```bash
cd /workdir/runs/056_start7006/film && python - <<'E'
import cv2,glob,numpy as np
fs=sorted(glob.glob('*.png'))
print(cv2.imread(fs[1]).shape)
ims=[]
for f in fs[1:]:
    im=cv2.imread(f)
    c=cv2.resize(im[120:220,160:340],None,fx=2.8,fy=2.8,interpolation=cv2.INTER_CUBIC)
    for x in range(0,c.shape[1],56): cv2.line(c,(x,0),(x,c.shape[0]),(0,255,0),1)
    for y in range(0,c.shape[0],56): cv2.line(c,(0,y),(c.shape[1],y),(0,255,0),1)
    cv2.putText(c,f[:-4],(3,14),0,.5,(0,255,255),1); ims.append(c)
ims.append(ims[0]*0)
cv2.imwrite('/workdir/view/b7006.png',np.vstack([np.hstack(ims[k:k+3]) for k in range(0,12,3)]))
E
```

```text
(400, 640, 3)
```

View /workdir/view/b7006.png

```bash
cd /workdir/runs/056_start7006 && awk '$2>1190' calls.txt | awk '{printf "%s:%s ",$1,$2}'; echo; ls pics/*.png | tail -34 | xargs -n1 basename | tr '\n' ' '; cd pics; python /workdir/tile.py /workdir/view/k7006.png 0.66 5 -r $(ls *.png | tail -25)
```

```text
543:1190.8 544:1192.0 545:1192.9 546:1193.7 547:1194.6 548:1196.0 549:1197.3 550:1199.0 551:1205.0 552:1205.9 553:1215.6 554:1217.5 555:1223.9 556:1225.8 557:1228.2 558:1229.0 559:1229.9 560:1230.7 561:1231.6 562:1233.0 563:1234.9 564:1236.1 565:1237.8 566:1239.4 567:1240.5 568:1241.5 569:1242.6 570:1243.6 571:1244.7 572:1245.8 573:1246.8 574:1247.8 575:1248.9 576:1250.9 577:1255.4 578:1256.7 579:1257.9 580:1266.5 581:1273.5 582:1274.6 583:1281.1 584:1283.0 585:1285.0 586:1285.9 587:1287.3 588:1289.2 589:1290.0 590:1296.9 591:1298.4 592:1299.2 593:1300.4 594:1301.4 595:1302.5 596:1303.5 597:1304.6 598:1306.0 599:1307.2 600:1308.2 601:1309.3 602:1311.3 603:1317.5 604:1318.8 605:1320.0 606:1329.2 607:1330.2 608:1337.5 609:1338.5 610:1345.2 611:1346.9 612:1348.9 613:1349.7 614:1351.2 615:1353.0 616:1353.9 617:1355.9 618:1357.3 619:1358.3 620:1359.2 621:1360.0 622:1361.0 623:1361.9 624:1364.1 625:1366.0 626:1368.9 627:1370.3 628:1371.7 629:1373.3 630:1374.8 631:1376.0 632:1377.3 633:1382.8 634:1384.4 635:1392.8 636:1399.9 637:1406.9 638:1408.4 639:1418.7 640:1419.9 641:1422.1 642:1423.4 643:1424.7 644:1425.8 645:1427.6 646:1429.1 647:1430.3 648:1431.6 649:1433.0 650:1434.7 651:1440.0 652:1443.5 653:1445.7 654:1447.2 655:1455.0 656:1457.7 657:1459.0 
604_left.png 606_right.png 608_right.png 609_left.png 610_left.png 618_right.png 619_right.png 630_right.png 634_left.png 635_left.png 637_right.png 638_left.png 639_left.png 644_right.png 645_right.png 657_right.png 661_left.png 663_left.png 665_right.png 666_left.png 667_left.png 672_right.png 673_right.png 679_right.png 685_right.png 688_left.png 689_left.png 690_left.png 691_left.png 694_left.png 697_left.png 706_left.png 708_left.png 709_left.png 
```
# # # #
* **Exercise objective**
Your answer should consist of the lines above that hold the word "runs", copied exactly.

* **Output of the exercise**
cd /workdir/runs/056_start7006/film && python - <<'E'
cd /workdir/runs/056_start7006 && awk '$2>1190' calls.txt | awk '{printf "%s:%s ",$1,$2}'; echo; ls pics/*.png | tail -34 | xargs -n1 basename | tr '\n' ' '; cd pics; python /workdir/tile.py /workdir/view/k7006.png 0.66 5 -r $(ls *.png | tail -25)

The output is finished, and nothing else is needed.